A recent study by the Institute of Mental Health and Neurosciences (IMHANS) has revealed concerning levels of psychiatric distress among infertile couples in Kashmir.
Titled “Prevalence and Pattern of Psychiatric Morbidity in Couples Seeking Treatment for Infertility in a Tertiary Care Hospital,” the research disclosed that 73% of infertile women and 40% of infertile men are grappling with mental health challenges like depression, anxiety, and panic disorders.
Conducted at City Hospital and involving 212 couples, the study identified major depressive disorder affecting 29.72% of women and 11.79% of men. Generalized anxiety disorder was observed in 9.91% of women and 8.02% of men, while panic disorder affected 6.13% of women and 7.55% of men.
Leading causes of female infertility cited in the research included polycystic ovary syndrome (PCOS), endometriosis, and tubal blockage, whereas oligospermia and azoospermia were noted as significant factors for males.
Women were found to be more susceptible to psychiatric illnesses than men, particularly in the domains of depression, anxiety disorders, panic disorders, obsessive-compulsive disorder (OCD), suicidality, and substance use disorder. The study also pinpointed the age group between 26 to 35 years, rural backgrounds, lower-middle socioeconomic status, and unemployment as factors contributing to higher rates of psychiatric morbidity.
Primary infertility was highlighted as being associated with more severe psychiatric issues compared to secondary infertility, exacerbated by the financial strain of costly and invasive fertility treatments. This often results in marital discord due to the stress of treatment, financial hardships, and family disruptions.

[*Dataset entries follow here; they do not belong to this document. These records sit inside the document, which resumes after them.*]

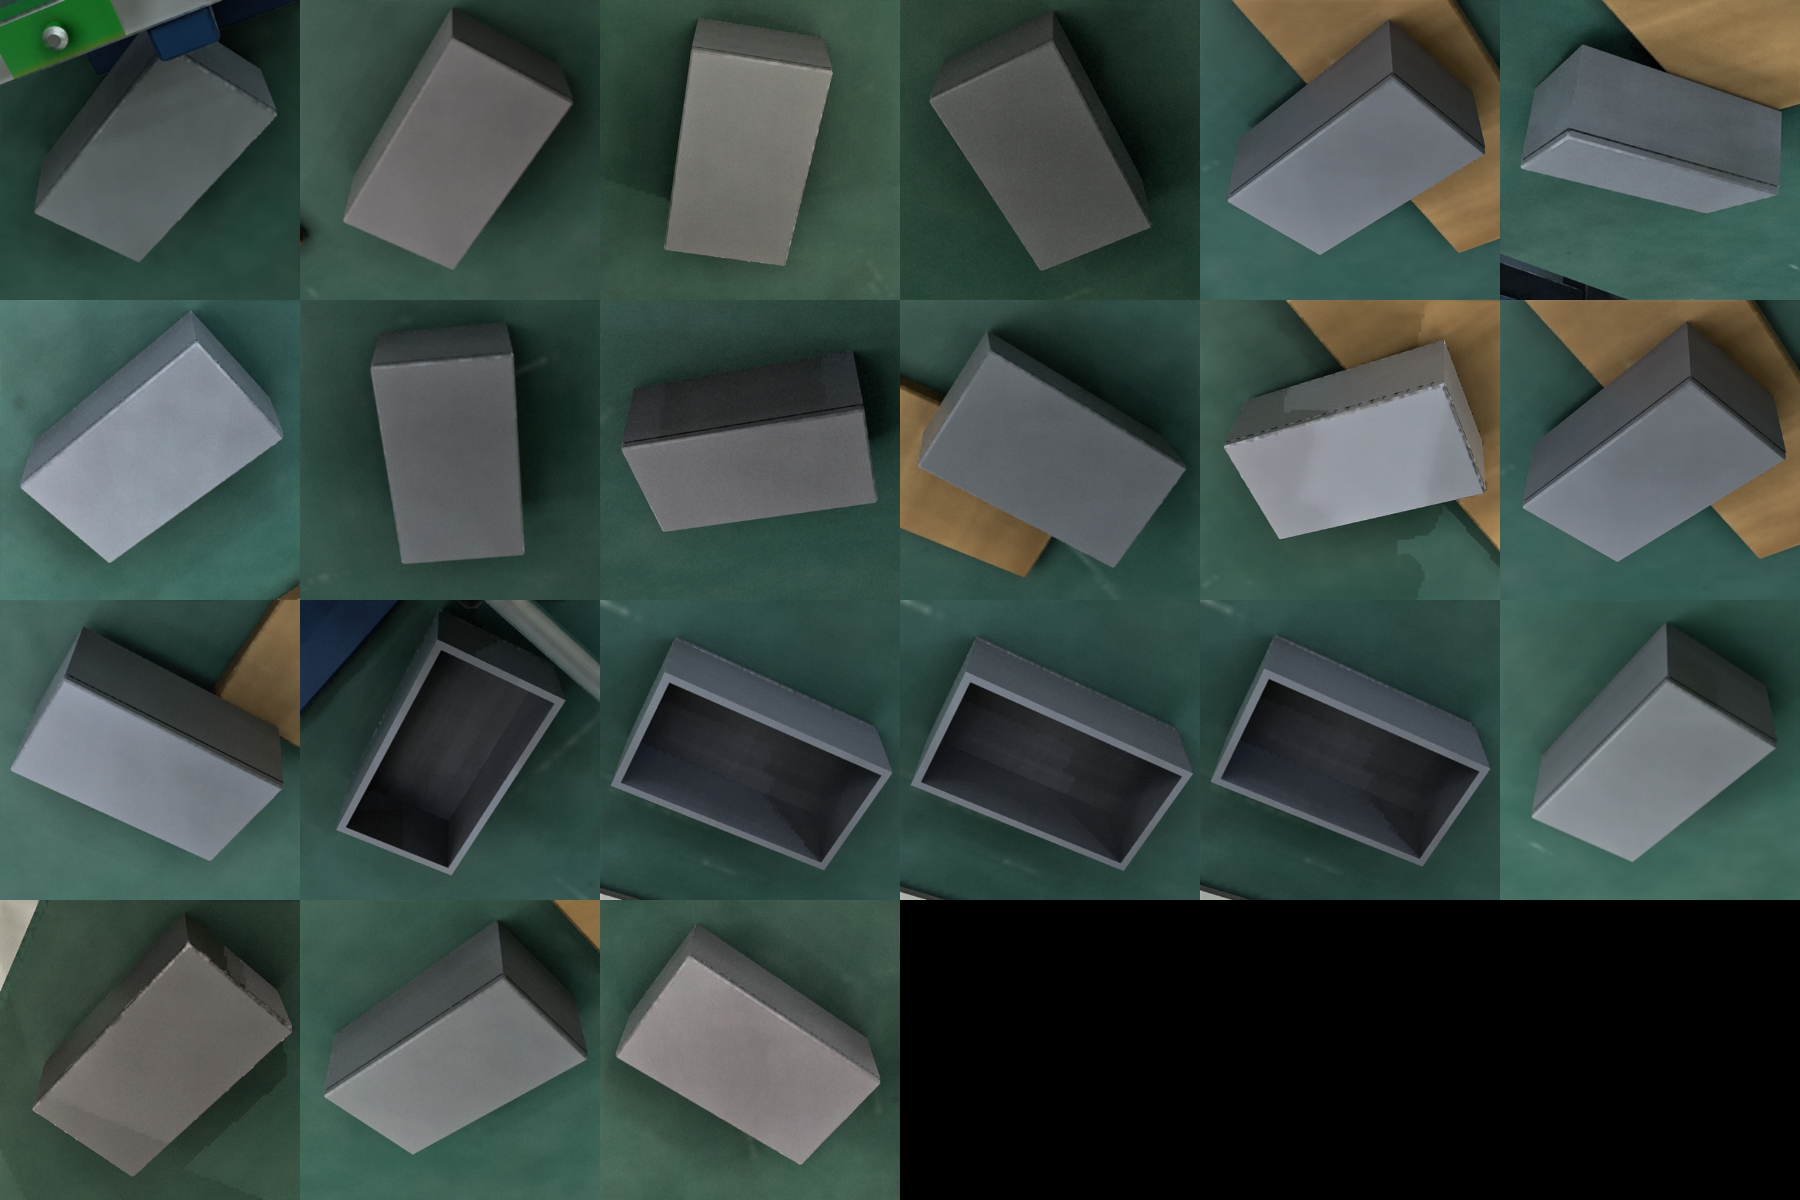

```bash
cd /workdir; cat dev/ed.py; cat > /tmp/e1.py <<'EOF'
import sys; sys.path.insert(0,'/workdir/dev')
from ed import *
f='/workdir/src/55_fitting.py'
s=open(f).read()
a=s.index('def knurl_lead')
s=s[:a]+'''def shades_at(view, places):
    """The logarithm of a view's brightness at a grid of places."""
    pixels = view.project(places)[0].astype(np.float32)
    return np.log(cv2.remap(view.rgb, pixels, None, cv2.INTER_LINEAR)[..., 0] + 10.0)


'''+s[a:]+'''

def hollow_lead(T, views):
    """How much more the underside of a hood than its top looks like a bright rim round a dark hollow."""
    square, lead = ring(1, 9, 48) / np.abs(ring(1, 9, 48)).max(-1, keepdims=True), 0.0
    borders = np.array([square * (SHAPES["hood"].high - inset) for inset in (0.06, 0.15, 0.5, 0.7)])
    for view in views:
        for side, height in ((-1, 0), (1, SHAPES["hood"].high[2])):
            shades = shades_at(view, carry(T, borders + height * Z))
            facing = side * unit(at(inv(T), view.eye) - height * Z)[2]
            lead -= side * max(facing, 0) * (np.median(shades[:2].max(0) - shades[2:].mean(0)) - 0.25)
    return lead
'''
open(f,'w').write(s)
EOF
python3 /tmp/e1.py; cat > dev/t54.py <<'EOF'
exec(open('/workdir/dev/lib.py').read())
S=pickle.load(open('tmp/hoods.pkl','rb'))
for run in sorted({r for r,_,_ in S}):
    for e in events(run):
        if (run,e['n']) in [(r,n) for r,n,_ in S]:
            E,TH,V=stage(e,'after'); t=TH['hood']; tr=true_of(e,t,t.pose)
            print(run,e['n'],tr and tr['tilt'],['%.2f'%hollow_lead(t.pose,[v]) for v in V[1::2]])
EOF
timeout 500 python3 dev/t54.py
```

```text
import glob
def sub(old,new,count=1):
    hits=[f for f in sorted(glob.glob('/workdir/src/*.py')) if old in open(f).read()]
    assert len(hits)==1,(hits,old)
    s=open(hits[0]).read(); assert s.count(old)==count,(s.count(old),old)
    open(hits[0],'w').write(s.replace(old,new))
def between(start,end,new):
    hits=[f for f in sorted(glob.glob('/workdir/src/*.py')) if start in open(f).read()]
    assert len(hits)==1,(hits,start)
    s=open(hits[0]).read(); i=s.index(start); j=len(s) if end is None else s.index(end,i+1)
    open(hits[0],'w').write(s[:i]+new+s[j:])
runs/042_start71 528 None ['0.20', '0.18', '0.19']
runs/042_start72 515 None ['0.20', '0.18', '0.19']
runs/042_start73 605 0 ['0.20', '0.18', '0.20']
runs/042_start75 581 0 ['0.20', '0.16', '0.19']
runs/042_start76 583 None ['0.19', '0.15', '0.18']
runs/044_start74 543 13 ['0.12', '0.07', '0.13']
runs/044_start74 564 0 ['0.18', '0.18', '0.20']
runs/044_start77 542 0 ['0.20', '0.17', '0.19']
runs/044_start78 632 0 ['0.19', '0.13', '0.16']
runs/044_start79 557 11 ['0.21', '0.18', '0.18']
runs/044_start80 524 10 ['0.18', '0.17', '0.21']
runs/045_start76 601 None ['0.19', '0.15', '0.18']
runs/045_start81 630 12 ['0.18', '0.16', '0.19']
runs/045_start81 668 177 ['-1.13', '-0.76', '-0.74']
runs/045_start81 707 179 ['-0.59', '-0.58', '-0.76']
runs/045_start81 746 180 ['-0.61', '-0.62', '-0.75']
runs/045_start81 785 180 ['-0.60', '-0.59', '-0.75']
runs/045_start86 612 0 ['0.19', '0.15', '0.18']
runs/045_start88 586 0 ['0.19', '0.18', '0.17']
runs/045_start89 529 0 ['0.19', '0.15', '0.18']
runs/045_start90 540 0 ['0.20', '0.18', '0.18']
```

The study underscored the critical need for comprehensive support from healthcare providers, mental health specialists, support groups, and the broader community to alleviate these challenges. It strongly advocated for integrating psychological support into fertility treatment plans to enhance the overall well-being of affected individuals.
In response to these findings, health authorities are contemplating new guidelines that would mandate psychological counseling for couples undergoing fertility treatments. Local support groups such as the Kashmir Fertility Support Network have welcomed these developments, hoping for improved care for infertile couples across the region.
Moving forward, the IMHANS research team plans to conduct follow-up studies to assess the long-term impact of infertility on mental health and evaluate the effectiveness of intervention strategies. Collaboration with fertility clinics is also planned to develop integrated care models addressing both physical and mental health aspects of infertility treatment.
As awareness of this issue grows, healthcare providers and policymakers are urged to recognize the mental health implications of infertility and allocate appropriate resources for supportive care. This study marks a significant step towards understanding and addressing the intricate relationship between infertility and mental health in Kashmir.